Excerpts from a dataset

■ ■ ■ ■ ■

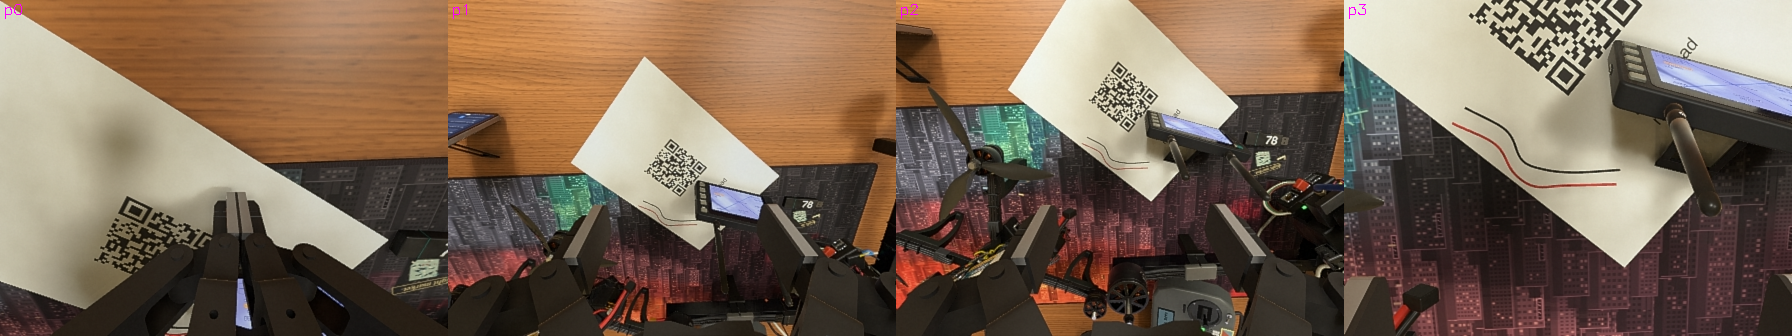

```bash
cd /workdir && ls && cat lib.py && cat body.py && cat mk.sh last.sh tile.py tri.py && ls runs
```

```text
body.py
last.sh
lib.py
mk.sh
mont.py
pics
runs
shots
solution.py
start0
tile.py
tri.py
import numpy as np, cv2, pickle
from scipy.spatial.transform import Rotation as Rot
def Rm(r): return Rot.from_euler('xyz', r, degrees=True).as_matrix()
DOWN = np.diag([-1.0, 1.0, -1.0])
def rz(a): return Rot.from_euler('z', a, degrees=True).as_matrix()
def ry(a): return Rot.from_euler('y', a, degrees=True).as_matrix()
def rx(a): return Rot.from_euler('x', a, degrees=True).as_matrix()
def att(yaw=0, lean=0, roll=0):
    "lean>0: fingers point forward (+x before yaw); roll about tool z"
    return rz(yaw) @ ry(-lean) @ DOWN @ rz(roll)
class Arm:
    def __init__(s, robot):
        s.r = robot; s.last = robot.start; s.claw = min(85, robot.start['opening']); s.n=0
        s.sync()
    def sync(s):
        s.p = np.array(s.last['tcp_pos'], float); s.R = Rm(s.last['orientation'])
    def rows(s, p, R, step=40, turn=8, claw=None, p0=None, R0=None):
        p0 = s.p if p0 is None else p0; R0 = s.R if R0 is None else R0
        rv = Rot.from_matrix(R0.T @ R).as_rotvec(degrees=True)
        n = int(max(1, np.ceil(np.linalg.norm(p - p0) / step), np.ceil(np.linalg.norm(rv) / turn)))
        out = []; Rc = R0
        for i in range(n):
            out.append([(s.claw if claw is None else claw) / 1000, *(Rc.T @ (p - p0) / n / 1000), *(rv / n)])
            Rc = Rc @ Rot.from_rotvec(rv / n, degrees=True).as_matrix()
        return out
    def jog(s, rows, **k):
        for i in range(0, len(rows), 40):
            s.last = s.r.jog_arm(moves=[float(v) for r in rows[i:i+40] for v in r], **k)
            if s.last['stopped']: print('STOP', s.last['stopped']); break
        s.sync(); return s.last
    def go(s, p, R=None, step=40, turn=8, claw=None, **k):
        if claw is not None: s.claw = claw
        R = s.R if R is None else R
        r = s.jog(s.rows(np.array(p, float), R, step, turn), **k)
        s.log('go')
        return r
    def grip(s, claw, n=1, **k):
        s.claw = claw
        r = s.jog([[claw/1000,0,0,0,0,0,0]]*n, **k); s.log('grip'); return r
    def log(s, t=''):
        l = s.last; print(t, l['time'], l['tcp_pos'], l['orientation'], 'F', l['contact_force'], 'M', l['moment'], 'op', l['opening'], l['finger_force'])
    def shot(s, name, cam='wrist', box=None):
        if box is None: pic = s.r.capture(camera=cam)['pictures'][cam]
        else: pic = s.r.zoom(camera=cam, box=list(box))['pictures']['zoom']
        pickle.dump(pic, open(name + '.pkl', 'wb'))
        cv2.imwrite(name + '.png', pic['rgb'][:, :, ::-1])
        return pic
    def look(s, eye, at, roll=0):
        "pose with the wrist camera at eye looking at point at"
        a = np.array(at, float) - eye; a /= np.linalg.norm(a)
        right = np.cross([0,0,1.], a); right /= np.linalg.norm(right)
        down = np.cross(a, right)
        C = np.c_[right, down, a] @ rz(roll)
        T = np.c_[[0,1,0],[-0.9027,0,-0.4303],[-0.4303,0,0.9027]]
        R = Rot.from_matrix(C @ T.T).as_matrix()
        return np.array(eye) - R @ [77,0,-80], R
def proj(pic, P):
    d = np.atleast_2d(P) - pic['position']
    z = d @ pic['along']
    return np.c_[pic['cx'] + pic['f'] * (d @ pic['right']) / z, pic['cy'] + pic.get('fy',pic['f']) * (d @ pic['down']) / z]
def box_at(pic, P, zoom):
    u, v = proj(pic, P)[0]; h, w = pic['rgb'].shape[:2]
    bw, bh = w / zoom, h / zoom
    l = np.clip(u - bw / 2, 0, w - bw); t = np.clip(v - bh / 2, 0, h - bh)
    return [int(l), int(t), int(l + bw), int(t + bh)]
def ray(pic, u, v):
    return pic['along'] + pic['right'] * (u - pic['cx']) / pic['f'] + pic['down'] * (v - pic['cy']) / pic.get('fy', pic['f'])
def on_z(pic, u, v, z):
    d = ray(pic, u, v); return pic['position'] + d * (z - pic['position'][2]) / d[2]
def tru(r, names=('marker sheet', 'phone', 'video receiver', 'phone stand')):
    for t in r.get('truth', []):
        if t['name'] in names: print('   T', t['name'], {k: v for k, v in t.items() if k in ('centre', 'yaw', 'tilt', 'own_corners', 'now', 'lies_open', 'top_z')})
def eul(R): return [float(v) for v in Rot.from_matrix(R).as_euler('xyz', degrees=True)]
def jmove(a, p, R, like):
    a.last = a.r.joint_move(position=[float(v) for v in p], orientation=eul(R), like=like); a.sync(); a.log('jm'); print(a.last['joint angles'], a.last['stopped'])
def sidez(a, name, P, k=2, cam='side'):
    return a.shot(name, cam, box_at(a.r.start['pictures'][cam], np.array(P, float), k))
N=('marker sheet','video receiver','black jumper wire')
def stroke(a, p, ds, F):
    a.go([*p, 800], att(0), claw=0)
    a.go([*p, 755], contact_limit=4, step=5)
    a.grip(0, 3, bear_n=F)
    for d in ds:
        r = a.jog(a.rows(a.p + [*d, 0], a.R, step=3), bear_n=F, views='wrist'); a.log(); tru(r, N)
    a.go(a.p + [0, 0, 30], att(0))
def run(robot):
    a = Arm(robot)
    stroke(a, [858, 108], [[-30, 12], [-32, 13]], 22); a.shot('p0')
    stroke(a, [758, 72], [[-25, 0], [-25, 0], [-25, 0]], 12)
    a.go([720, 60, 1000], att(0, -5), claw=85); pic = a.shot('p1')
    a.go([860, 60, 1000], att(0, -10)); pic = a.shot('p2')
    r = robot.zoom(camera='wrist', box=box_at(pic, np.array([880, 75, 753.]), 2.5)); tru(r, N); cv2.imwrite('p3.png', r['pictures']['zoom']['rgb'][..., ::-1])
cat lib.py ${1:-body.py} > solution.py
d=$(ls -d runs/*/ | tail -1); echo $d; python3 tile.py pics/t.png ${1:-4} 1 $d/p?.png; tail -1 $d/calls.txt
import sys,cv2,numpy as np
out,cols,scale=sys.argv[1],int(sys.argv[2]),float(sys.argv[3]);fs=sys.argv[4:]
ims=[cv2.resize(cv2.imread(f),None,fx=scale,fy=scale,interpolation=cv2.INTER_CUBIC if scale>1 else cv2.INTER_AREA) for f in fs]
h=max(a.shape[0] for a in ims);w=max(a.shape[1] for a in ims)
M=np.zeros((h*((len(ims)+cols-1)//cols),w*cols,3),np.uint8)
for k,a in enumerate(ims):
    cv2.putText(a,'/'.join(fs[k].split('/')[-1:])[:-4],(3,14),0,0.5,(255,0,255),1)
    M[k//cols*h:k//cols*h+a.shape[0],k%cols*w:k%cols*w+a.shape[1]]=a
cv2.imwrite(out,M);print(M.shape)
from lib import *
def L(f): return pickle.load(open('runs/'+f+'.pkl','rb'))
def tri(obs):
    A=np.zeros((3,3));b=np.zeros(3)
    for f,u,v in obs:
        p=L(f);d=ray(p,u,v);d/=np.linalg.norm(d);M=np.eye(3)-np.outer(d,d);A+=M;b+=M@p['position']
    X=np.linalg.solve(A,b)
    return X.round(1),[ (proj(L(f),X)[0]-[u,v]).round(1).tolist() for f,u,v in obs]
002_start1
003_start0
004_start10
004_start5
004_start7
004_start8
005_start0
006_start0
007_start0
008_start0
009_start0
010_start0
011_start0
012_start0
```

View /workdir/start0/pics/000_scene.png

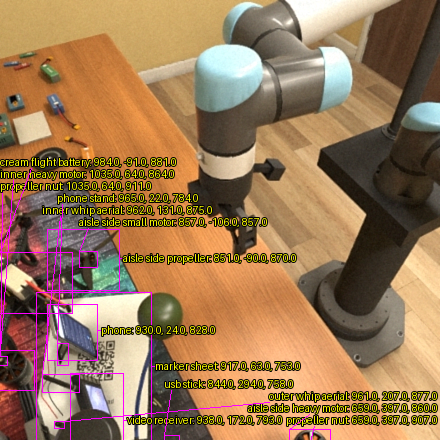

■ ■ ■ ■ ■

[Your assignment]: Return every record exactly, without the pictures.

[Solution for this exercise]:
```bash
cd /workdir && ls && cat lib.py && cat body.py && cat mk.sh last.sh tile.py tri.py && ls runs
```

```text
body.py
last.sh
lib.py
mk.sh
mont.py
pics
runs
shots
solution.py
start0
tile.py
tri.py
import numpy as np, cv2, pickle
from scipy.spatial.transform import Rotation as Rot
def Rm(r): return Rot.from_euler('xyz', r, degrees=True).as_matrix()
DOWN = np.diag([-1.0, 1.0, -1.0])
def rz(a): return Rot.from_euler('z', a, degrees=True).as_matrix()
def ry(a): return Rot.from_euler('y', a, degrees=True).as_matrix()
def rx(a): return Rot.from_euler('x', a, degrees=True).as_matrix()
def att(yaw=0, lean=0, roll=0):
    "lean>0: fingers point forward (+x before yaw); roll about tool z"
    return rz(yaw) @ ry(-lean) @ DOWN @ rz(roll)
class Arm:
    def __init__(s, robot):
        s.r = robot; s.last = robot.start; s.claw = min(85, robot.start['opening']); s.n=0
        s.sync()
    def sync(s):
        s.p = np.array(s.last['tcp_pos'], float); s.R = Rm(s.last['orientation'])
    def rows(s, p, R, step=40, turn=8, claw=None, p0=None, R0=None):
        p0 = s.p if p0 is None else p0; R0 = s.R if R0 is None else R0
        rv = Rot.from_matrix(R0.T @ R).as_rotvec(degrees=True)
        n = int(max(1, np.ceil(np.linalg.norm(p - p0) / step), np.ceil(np.linalg.norm(rv) / turn)))
        out = []; Rc = R0
        for i in range(n):
            out.append([(s.claw if claw is None else claw) / 1000, *(Rc.T @ (p - p0) / n / 1000), *(rv / n)])
            Rc = Rc @ Rot.from_rotvec(rv / n, degrees=True).as_matrix()
        return out
    def jog(s, rows, **k):
        for i in range(0, len(rows), 40):
            s.last = s.r.jog_arm(moves=[float(v) for r in rows[i:i+40] for v in r], **k)
            if s.last['stopped']: print('STOP', s.last['stopped']); break
        s.sync(); return s.last
    def go(s, p, R=None, step=40, turn=8, claw=None, **k):
        if claw is not None: s.claw = claw
        R = s.R if R is None else R
        r = s.jog(s.rows(np.array(p, float), R, step, turn), **k)
        s.log('go')
        return r
    def grip(s, claw, n=1, **k):
        s.claw = claw
        r = s.jog([[claw/1000,0,0,0,0,0,0]]*n, **k); s.log('grip'); return r
    def log(s, t=''):
        l = s.last; print(t, l['time'], l['tcp_pos'], l['orientation'], 'F', l['contact_force'], 'M', l['moment'], 'op', l['opening'], l['finger_force'])
    def shot(s, name, cam='wrist', box=None):
        if box is None: pic = s.r.capture(camera=cam)['pictures'][cam]
        else: pic = s.r.zoom(camera=cam, box=list(box))['pictures']['zoom']
        pickle.dump(pic, open(name + '.pkl', 'wb'))
        cv2.imwrite(name + '.png', pic['rgb'][:, :, ::-1])
        return pic
    def look(s, eye, at, roll=0):
        "pose with the wrist camera at eye looking at point at"
        a = np.array(at, float) - eye; a /= np.linalg.norm(a)
        right = np.cross([0,0,1.], a); right /= np.linalg.norm(right)
        down = np.cross(a, right)
        C = np.c_[right, down, a] @ rz(roll)
        T = np.c_[[0,1,0],[-0.9027,0,-0.4303],[-0.4303,0,0.9027]]
        R = Rot.from_matrix(C @ T.T).as_matrix()
        return np.array(eye) - R @ [77,0,-80], R
def proj(pic, P):
    d = np.atleast_2d(P) - pic['position']
    z = d @ pic['along']
    return np.c_[pic['cx'] + pic['f'] * (d @ pic['right']) / z, pic['cy'] + pic.get('fy',pic['f']) * (d @ pic['down']) / z]
def box_at(pic, P, zoom):
    u, v = proj(pic, P)[0]; h, w = pic['rgb'].shape[:2]
    bw, bh = w / zoom, h / zoom
    l = np.clip(u - bw / 2, 0, w - bw); t = np.clip(v - bh / 2, 0, h - bh)
    return [int(l), int(t), int(l + bw), int(t + bh)]
def ray(pic, u, v):
    return pic['along'] + pic['right'] * (u - pic['cx']) / pic['f'] + pic['down'] * (v - pic['cy']) / pic.get('fy', pic['f'])
def on_z(pic, u, v, z):
    d = ray(pic, u, v); return pic['position'] + d * (z - pic['position'][2]) / d[2]
def tru(r, names=('marker sheet', 'phone', 'video receiver', 'phone stand')):
    for t in r.get('truth', []):
        if t['name'] in names: print('   T', t['name'], {k: v for k, v in t.items() if k in ('centre', 'yaw', 'tilt', 'own_corners', 'now', 'lies_open', 'top_z')})
def eul(R): return [float(v) for v in Rot.from_matrix(R).as_euler('xyz', degrees=True)]
def jmove(a, p, R, like):
    a.last = a.r.joint_move(position=[float(v) for v in p], orientation=eul(R), like=like); a.sync(); a.log('jm'); print(a.last['joint angles'], a.last['stopped'])
def sidez(a, name, P, k=2, cam='side'):
    return a.shot(name, cam, box_at(a.r.start['pictures'][cam], np.array(P, float), k))
N=('marker sheet','video receiver','black jumper wire')
def stroke(a, p, ds, F):
    a.go([*p, 800], att(0), claw=0)
    a.go([*p, 755], contact_limit=4, step=5)
    a.grip(0, 3, bear_n=F)
    for d in ds:
        r = a.jog(a.rows(a.p + [*d, 0], a.R, step=3), bear_n=F, views='wrist'); a.log(); tru(r, N)
    a.go(a.p + [0, 0, 30], att(0))
def run(robot):
    a = Arm(robot)
    stroke(a, [858, 108], [[-30, 12], [-32, 13]], 22); a.shot('p0')
    stroke(a, [758, 72], [[-25, 0], [-25, 0], [-25, 0]], 12)
    a.go([720, 60, 1000], att(0, -5), claw=85); pic = a.shot('p1')
    a.go([860, 60, 1000], att(0, -10)); pic = a.shot('p2')
    r = robot.zoom(camera='wrist', box=box_at(pic, np.array([880, 75, 753.]), 2.5)); tru(r, N); cv2.imwrite('p3.png', r['pictures']['zoom']['rgb'][..., ::-1])
cat lib.py ${1:-body.py} > solution.py
d=$(ls -d runs/*/ | tail -1); echo $d; python3 tile.py pics/t.png ${1:-4} 1 $d/p?.png; tail -1 $d/calls.txt
import sys,cv2,numpy as np
out,cols,scale=sys.argv[1],int(sys.argv[2]),float(sys.argv[3]);fs=sys.argv[4:]
ims=[cv2.resize(cv2.imread(f),None,fx=scale,fy=scale,interpolation=cv2.INTER_CUBIC if scale>1 else cv2.INTER_AREA) for f in fs]
h=max(a.shape[0] for a in ims);w=max(a.shape[1] for a in ims)
M=np.zeros((h*((len(ims)+cols-1)//cols),w*cols,3),np.uint8)
for k,a in enumerate(ims):
    cv2.putText(a,'/'.join(fs[k].split('/')[-1:])[:-4],(3,14),0,0.5,(255,0,255),1)
    M[k//cols*h:k//cols*h+a.shape[0],k%cols*w:k%cols*w+a.shape[1]]=a
cv2.imwrite(out,M);print(M.shape)
from lib import *
def L(f): return pickle.load(open('runs/'+f+'.pkl','rb'))
def tri(obs):
    A=np.zeros((3,3));b=np.zeros(3)
    for f,u,v in obs:
        p=L(f);d=ray(p,u,v);d/=np.linalg.norm(d);M=np.eye(3)-np.outer(d,d);A+=M;b+=M@p['position']
    X=np.linalg.solve(A,b)
    return X.round(1),[ (proj(L(f),X)[0]-[u,v]).round(1).tolist() for f,u,v in obs]
002_start1
003_start0
004_start10
004_start5
004_start7
004_start8
005_start0
006_start0
007_start0
008_start0
009_start0
010_start0
011_start0
012_start0
```

View /workdir/start0/pics/000_scene.png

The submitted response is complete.